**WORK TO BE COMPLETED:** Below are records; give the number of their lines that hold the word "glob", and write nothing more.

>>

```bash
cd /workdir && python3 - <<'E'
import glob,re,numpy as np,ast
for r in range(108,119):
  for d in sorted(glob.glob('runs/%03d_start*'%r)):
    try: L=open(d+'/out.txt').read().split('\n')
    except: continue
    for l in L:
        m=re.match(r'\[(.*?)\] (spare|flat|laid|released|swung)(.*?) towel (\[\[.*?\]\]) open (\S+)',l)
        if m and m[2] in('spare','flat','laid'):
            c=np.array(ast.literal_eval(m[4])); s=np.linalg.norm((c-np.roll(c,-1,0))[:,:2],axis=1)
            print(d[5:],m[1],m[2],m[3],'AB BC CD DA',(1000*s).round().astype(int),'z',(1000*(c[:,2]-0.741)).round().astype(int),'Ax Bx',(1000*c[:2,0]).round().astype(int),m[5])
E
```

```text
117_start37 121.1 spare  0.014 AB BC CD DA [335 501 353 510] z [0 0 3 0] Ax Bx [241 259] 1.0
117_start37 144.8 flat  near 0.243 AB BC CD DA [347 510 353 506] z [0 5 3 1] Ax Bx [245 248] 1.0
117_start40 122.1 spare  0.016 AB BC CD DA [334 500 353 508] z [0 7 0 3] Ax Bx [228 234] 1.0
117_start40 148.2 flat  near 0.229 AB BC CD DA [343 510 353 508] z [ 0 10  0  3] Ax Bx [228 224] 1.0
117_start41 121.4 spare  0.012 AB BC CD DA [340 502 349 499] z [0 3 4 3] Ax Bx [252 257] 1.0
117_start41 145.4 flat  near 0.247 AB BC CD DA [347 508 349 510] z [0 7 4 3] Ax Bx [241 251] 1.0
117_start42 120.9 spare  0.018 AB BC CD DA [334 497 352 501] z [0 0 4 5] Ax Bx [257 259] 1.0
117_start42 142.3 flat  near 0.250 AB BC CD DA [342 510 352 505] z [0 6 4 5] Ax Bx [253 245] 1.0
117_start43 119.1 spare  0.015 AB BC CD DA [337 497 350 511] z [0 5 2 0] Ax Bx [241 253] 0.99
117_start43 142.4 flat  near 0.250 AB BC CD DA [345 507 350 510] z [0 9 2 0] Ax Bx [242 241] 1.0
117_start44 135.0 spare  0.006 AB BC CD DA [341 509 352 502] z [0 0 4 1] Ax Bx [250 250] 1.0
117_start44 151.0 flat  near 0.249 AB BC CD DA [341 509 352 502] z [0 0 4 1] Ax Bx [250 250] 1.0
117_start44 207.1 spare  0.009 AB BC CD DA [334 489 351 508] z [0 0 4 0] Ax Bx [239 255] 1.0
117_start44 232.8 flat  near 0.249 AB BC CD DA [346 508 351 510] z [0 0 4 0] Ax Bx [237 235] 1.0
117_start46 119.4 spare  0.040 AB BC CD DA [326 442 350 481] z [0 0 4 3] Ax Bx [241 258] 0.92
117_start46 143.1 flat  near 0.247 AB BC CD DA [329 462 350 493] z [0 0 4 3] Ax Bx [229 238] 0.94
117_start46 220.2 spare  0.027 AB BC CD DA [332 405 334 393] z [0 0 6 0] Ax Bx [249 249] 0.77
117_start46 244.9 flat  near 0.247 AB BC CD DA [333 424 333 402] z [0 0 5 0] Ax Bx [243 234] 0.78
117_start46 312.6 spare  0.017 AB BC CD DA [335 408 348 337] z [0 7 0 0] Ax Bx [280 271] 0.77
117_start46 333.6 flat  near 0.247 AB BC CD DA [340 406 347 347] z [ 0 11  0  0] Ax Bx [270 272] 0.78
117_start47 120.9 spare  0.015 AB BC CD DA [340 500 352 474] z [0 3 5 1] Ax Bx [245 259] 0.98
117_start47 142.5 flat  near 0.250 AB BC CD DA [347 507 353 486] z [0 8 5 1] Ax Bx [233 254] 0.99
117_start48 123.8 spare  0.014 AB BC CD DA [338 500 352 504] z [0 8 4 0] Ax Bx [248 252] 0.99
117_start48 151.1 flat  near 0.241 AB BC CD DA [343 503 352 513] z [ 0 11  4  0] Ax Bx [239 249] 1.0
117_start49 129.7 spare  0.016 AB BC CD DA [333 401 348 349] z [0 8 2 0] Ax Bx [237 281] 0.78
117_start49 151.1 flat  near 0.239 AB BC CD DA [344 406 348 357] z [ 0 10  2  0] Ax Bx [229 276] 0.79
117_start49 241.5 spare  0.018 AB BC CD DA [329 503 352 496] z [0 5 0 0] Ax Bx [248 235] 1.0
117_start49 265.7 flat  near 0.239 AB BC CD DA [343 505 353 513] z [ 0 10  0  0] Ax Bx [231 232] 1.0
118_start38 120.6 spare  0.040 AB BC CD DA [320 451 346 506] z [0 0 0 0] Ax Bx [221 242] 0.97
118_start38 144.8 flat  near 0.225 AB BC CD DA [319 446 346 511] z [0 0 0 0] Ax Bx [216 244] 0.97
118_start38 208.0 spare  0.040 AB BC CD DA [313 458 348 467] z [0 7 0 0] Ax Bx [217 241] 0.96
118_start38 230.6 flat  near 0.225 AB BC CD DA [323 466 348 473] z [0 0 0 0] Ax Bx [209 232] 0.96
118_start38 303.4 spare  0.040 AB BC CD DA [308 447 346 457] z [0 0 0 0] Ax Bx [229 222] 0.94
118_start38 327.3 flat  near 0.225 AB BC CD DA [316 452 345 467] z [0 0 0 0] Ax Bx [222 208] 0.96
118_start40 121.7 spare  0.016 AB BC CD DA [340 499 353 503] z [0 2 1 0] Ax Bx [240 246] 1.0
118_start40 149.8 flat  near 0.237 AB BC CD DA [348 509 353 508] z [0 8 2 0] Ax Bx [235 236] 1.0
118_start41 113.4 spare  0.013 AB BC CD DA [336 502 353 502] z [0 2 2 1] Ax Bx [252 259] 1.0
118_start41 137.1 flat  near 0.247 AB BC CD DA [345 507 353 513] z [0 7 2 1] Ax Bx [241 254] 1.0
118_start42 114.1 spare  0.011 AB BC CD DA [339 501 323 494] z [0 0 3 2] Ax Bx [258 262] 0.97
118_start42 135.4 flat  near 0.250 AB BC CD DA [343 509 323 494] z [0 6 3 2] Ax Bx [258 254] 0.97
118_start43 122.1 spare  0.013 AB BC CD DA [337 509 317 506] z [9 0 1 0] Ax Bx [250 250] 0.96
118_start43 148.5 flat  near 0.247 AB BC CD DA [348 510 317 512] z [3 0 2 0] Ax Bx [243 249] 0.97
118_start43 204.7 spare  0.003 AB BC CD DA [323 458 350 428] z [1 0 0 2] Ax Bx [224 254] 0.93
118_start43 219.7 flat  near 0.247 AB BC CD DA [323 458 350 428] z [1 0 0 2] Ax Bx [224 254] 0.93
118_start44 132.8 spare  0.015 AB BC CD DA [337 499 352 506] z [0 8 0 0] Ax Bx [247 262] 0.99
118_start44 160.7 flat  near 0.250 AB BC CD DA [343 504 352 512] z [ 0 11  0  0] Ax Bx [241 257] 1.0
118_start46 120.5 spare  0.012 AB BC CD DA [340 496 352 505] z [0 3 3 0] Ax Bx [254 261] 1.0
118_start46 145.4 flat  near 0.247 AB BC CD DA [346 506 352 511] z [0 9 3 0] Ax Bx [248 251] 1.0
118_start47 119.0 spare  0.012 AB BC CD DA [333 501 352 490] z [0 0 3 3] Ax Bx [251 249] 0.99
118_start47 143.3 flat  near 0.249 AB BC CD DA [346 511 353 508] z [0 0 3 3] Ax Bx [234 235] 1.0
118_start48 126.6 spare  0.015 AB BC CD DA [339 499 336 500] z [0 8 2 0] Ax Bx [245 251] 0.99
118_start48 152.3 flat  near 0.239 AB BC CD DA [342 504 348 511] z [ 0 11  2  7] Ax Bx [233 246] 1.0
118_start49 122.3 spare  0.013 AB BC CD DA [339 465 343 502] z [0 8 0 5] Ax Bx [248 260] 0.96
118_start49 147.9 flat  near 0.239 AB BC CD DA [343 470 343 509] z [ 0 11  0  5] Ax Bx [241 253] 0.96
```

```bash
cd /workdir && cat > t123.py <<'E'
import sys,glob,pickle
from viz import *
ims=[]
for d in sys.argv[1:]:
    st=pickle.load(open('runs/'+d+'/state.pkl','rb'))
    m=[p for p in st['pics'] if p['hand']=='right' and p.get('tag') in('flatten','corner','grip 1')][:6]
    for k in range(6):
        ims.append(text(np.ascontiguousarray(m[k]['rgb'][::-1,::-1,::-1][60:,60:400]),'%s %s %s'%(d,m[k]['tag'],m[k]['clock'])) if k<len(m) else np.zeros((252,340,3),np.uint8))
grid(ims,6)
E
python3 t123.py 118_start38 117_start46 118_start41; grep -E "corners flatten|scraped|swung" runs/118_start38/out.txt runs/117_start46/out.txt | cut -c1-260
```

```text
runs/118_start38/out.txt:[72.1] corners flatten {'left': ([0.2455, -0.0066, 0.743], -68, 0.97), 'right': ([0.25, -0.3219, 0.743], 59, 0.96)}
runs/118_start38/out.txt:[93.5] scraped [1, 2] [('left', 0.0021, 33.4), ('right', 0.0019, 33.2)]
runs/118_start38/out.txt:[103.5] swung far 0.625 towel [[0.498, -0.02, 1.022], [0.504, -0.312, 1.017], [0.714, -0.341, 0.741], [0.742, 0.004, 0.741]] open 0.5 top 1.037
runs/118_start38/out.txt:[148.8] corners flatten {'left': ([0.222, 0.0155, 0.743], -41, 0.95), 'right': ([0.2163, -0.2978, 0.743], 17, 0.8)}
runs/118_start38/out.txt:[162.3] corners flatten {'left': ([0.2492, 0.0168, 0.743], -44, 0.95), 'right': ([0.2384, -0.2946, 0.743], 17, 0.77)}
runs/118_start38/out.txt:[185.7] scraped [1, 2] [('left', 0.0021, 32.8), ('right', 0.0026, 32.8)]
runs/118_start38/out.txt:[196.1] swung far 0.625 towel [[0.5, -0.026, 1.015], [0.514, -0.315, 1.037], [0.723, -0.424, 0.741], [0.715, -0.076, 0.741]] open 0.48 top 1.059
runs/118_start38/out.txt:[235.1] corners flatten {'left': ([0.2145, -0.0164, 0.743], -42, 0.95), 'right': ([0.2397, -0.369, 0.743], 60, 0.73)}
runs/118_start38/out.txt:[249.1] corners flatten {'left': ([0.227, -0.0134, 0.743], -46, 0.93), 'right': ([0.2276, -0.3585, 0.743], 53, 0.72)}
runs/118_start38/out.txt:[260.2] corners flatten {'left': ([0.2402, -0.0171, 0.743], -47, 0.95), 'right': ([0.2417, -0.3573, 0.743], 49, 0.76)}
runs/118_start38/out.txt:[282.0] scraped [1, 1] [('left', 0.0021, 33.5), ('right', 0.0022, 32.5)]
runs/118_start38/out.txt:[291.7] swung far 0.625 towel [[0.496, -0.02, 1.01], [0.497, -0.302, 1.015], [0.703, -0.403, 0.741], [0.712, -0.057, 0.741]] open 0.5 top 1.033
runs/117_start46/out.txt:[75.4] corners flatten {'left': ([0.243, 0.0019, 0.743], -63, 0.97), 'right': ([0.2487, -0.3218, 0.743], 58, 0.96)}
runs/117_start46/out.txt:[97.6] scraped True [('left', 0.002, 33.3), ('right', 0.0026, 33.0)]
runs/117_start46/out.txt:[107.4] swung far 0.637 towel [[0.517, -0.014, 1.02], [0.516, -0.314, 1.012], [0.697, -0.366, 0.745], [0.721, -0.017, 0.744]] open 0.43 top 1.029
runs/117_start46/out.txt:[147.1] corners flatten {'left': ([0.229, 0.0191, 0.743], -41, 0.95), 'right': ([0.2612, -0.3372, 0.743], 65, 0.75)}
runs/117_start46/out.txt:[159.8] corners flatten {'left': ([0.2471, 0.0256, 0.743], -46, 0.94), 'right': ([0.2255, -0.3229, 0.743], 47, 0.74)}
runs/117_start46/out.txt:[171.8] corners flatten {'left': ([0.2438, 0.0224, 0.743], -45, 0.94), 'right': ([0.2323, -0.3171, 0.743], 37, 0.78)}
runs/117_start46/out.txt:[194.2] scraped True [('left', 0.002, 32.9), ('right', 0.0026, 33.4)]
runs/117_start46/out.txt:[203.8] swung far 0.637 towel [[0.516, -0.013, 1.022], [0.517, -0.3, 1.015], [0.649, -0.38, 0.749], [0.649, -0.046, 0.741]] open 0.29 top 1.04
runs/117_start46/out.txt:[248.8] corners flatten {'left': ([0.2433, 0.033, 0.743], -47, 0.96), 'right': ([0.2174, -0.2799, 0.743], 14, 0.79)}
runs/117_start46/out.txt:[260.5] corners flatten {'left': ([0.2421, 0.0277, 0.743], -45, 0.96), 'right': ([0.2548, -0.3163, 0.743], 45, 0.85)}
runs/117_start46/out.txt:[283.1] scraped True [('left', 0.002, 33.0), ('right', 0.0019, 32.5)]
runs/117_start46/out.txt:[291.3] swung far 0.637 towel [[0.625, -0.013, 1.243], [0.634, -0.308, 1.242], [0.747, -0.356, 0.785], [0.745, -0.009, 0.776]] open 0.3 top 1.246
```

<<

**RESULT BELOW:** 3